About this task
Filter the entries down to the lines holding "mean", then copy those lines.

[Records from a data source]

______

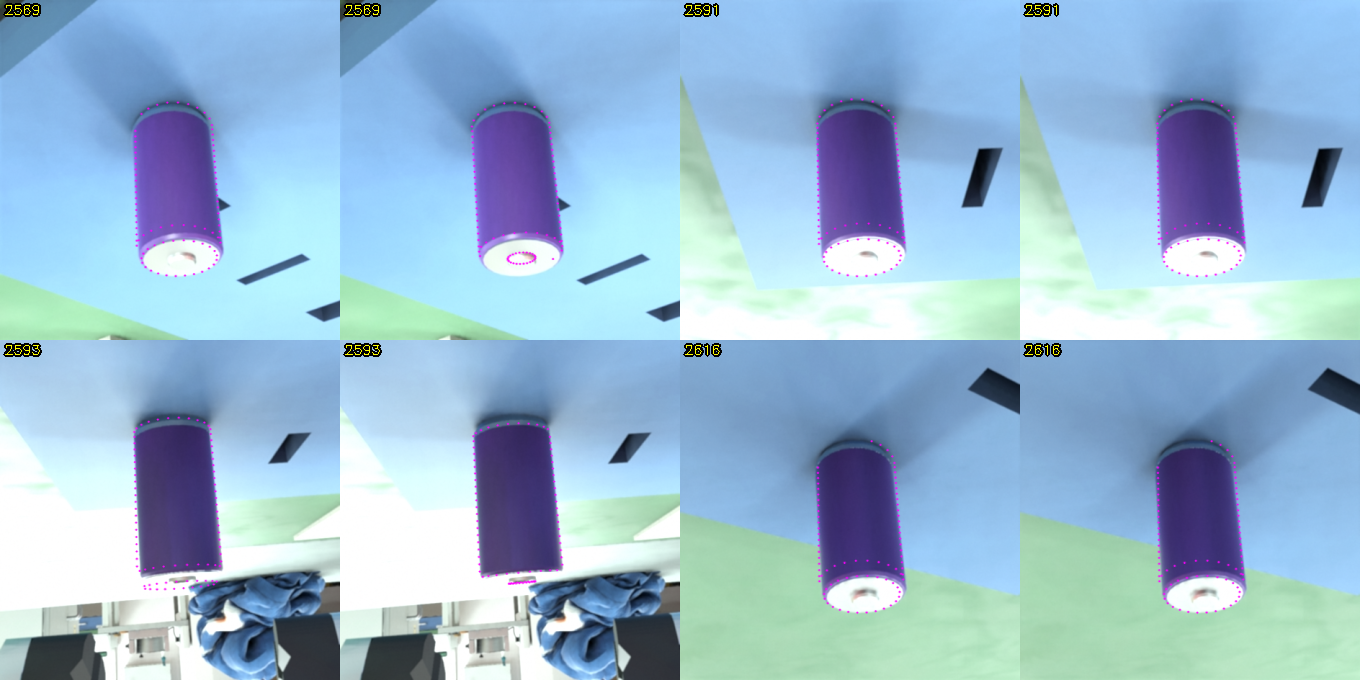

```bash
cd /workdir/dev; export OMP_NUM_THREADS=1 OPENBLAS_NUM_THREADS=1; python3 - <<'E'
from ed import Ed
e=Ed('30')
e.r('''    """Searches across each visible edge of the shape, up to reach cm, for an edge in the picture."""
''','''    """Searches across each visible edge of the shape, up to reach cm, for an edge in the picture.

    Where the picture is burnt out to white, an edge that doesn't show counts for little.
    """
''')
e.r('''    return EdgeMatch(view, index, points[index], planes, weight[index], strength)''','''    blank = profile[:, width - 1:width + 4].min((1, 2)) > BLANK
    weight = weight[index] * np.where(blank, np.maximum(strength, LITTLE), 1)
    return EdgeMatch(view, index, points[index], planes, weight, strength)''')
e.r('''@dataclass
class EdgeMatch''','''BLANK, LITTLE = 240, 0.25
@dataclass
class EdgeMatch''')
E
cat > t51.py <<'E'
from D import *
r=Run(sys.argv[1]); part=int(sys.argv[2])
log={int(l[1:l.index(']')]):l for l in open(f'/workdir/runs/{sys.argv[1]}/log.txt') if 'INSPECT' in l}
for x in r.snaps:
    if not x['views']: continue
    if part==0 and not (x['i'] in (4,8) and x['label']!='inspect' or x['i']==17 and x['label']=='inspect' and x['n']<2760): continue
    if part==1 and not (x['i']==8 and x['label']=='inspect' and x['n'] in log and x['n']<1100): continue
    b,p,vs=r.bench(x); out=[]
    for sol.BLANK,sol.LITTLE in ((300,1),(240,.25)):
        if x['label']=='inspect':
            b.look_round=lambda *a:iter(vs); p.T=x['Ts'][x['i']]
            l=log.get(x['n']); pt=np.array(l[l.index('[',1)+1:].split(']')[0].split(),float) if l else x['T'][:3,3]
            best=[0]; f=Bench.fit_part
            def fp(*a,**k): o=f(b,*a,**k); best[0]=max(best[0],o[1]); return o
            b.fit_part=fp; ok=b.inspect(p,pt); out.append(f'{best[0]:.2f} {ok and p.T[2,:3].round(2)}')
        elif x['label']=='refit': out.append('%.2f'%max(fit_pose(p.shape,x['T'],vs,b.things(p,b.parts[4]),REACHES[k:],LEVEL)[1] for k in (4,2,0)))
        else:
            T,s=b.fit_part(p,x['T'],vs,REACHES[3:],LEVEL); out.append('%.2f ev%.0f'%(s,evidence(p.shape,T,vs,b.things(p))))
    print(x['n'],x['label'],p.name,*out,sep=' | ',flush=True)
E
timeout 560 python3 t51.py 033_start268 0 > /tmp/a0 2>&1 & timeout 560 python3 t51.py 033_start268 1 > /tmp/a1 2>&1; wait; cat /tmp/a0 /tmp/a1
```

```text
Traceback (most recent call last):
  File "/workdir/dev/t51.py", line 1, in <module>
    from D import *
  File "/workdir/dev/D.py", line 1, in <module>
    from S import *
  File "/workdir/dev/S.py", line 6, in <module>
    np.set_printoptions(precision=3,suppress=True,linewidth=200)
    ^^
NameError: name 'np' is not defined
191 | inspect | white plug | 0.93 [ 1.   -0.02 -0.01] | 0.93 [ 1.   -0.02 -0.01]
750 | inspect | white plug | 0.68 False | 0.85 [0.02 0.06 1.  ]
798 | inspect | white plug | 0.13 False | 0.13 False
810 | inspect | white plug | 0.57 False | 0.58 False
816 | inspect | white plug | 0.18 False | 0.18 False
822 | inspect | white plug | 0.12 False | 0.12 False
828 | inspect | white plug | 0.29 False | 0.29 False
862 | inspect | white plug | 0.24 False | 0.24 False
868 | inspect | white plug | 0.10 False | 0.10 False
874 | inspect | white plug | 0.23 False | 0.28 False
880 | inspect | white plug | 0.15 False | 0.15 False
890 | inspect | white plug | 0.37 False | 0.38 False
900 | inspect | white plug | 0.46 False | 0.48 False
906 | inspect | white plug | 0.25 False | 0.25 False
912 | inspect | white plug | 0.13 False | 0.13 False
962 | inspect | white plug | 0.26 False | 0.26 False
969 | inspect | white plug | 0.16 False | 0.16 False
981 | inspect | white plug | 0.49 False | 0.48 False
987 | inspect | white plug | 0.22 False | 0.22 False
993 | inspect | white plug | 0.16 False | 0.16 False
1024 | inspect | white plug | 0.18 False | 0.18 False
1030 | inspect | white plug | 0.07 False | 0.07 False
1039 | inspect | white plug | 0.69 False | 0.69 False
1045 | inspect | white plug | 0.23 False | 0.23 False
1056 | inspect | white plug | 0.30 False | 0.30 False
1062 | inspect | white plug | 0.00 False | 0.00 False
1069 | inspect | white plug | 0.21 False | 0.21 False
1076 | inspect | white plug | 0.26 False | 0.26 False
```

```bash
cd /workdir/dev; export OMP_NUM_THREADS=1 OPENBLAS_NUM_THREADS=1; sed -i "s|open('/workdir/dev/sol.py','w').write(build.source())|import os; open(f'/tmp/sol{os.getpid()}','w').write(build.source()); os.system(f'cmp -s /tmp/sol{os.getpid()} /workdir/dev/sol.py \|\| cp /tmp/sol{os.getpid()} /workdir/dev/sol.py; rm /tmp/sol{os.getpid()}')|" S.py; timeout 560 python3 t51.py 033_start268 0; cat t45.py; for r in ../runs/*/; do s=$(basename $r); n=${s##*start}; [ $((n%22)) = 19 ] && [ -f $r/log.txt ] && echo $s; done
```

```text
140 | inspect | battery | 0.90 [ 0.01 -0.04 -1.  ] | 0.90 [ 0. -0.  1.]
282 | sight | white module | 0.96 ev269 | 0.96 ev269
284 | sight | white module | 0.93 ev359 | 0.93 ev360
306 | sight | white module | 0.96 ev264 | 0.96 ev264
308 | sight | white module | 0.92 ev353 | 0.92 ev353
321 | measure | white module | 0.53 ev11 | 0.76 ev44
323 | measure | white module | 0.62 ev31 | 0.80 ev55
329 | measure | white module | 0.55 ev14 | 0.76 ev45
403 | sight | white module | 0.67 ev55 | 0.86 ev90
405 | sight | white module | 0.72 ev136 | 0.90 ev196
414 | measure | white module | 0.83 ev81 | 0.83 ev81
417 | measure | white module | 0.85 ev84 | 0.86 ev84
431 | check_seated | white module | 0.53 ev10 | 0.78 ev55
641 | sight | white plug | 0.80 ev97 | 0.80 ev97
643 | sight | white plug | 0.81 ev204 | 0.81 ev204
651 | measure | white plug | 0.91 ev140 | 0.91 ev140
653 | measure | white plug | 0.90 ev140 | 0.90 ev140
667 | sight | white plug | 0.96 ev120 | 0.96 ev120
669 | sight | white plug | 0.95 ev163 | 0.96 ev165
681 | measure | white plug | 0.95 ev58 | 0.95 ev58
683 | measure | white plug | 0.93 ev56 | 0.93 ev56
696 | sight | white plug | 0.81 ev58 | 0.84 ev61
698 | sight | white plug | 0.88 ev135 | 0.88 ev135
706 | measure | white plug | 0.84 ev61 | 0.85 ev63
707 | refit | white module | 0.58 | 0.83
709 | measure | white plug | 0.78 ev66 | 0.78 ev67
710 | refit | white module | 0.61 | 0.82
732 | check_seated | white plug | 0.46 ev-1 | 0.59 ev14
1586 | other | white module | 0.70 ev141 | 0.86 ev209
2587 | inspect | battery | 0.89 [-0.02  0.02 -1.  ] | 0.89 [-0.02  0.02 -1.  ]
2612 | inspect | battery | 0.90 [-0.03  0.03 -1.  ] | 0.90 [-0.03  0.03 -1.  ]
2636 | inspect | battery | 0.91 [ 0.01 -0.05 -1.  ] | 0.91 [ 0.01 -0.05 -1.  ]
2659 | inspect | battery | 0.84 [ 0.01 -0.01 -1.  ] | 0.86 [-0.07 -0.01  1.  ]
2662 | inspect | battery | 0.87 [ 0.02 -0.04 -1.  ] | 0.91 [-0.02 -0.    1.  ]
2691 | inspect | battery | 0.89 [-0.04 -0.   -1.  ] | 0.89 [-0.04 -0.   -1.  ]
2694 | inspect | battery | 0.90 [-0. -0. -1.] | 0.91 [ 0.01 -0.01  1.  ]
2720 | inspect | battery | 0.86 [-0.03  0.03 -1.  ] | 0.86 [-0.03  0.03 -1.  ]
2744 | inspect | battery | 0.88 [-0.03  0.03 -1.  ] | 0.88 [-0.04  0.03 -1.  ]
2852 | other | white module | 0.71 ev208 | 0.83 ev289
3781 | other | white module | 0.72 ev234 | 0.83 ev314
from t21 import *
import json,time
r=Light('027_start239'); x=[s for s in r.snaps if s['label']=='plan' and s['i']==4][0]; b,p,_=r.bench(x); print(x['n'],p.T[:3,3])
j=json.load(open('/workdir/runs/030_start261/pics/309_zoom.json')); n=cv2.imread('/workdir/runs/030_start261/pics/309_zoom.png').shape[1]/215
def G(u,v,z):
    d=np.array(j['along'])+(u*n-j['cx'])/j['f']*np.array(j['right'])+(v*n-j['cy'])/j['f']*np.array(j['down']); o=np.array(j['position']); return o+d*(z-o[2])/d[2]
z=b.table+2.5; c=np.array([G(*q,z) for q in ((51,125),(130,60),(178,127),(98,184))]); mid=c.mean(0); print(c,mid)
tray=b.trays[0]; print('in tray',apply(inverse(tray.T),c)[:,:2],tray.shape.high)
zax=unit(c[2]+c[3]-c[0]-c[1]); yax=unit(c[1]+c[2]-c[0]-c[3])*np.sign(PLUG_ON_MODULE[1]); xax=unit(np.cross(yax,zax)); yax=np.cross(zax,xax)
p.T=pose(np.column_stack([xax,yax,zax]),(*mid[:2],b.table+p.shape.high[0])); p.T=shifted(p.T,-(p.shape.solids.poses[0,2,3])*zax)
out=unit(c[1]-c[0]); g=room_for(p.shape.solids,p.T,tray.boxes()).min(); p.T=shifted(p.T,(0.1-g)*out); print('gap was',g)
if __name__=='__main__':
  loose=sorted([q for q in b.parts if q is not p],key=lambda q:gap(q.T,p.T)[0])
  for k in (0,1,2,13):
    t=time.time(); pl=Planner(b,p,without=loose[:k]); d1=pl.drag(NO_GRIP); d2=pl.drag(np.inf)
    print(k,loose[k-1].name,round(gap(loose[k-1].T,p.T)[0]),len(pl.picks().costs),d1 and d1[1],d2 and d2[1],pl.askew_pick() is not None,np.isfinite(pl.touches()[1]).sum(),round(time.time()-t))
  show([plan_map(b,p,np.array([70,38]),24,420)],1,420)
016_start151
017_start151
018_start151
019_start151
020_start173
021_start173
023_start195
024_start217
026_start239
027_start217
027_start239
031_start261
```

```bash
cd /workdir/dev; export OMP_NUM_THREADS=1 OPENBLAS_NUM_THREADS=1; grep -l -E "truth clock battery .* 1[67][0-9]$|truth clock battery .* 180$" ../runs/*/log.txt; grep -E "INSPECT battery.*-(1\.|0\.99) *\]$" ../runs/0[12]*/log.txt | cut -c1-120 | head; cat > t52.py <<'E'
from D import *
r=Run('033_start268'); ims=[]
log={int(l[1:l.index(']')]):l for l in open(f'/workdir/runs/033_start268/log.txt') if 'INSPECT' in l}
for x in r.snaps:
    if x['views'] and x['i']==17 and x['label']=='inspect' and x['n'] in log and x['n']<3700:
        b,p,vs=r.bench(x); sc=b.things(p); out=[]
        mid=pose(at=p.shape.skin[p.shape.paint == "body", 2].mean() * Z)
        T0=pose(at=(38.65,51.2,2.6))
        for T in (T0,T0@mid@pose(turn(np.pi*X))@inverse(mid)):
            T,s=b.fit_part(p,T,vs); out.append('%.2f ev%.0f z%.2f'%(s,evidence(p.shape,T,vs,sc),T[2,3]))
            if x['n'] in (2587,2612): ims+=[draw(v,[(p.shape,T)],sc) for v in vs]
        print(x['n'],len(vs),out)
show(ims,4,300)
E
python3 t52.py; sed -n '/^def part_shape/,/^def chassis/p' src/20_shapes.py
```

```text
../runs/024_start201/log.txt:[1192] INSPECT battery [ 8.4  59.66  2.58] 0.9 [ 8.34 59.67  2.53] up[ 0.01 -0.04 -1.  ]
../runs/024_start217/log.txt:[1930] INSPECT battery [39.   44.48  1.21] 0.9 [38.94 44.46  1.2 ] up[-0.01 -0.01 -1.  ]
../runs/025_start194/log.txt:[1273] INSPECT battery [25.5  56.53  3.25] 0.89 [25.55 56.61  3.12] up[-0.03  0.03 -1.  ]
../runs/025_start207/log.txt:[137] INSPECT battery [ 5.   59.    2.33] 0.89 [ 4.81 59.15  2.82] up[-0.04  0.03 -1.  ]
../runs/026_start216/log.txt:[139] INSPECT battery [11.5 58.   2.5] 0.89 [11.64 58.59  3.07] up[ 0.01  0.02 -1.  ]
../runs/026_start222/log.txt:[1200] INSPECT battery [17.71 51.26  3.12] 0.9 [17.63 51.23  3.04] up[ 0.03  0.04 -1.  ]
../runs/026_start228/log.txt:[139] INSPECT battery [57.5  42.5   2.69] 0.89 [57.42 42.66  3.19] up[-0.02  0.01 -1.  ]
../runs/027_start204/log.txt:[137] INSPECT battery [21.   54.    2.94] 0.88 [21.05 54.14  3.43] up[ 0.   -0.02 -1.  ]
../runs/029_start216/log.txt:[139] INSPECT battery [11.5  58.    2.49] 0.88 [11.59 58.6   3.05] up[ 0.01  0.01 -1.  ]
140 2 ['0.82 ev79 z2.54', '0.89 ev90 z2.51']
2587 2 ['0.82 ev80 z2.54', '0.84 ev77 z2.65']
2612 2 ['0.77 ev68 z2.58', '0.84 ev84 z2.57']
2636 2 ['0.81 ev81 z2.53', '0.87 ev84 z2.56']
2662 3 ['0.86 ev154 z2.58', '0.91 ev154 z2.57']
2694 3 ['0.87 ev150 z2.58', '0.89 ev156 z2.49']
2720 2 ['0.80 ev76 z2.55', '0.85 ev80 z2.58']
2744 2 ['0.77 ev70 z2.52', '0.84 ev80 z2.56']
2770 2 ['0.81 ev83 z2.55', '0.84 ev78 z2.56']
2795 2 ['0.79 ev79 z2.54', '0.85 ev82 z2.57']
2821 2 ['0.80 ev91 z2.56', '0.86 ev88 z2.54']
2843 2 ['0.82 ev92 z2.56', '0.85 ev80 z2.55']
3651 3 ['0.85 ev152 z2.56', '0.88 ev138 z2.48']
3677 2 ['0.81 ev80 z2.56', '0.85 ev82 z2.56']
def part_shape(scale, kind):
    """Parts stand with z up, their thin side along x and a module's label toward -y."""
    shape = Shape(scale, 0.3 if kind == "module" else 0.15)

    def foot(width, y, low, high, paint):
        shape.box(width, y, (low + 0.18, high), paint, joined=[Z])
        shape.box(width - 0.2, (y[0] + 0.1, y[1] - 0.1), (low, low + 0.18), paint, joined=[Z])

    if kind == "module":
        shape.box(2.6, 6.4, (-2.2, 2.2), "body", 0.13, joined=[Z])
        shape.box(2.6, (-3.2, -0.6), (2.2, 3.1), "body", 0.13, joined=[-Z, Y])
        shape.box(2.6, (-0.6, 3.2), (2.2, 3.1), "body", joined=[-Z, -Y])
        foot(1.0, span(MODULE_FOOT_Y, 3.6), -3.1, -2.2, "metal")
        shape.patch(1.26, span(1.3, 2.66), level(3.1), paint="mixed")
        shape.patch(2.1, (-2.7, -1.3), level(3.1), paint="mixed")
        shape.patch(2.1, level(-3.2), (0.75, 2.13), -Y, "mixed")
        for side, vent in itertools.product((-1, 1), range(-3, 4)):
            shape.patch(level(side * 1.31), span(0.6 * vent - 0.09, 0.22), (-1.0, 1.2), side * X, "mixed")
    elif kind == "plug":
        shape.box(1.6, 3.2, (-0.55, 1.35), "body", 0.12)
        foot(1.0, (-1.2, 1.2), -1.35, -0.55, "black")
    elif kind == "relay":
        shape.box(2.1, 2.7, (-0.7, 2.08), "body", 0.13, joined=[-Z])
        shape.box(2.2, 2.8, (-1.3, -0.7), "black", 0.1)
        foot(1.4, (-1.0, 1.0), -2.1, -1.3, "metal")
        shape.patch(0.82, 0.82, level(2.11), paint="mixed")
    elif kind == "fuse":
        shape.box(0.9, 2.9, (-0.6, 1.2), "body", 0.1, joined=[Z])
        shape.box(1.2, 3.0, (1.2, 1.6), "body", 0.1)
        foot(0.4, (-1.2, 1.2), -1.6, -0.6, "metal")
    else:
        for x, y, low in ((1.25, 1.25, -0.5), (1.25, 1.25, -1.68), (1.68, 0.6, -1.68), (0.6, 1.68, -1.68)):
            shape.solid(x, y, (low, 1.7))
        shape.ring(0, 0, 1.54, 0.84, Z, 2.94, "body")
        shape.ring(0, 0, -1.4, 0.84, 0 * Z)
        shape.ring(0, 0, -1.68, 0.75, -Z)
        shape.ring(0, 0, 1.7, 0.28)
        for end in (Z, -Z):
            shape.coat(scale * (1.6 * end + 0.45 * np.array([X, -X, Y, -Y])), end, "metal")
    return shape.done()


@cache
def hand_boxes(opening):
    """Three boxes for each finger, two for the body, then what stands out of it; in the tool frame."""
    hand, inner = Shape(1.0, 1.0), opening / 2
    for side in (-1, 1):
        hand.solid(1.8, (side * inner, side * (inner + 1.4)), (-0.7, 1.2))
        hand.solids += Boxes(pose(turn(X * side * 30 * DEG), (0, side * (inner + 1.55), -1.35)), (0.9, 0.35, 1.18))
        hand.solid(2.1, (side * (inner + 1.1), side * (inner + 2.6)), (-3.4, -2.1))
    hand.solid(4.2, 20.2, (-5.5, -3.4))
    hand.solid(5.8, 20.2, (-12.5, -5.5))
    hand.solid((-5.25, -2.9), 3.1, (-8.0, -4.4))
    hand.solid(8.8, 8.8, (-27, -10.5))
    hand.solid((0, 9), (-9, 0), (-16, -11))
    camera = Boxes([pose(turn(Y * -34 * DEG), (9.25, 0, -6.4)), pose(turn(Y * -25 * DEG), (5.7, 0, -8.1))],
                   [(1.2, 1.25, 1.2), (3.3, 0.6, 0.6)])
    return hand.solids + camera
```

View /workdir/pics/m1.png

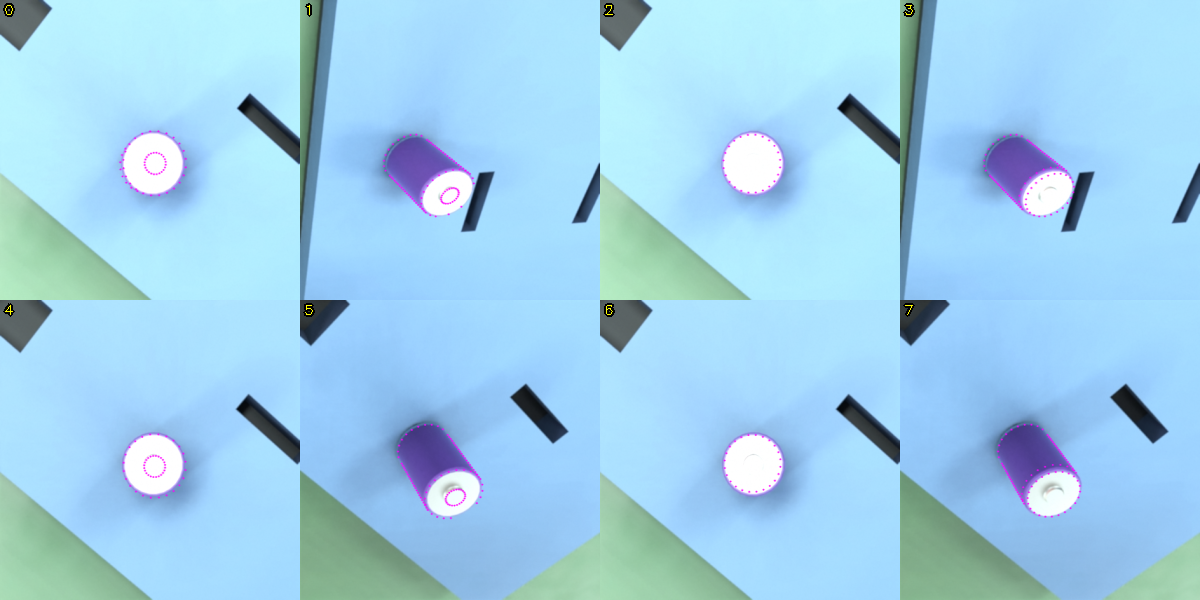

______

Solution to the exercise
z=b.table+2.5; c=np.array([G(*q,z) for q in ((51,125),(130,60),(178,127),(98,184))]); mid=c.mean(0); print(c,mid)
        mid=pose(at=p.shape.skin[p.shape.paint == "body", 2].mean() * Z)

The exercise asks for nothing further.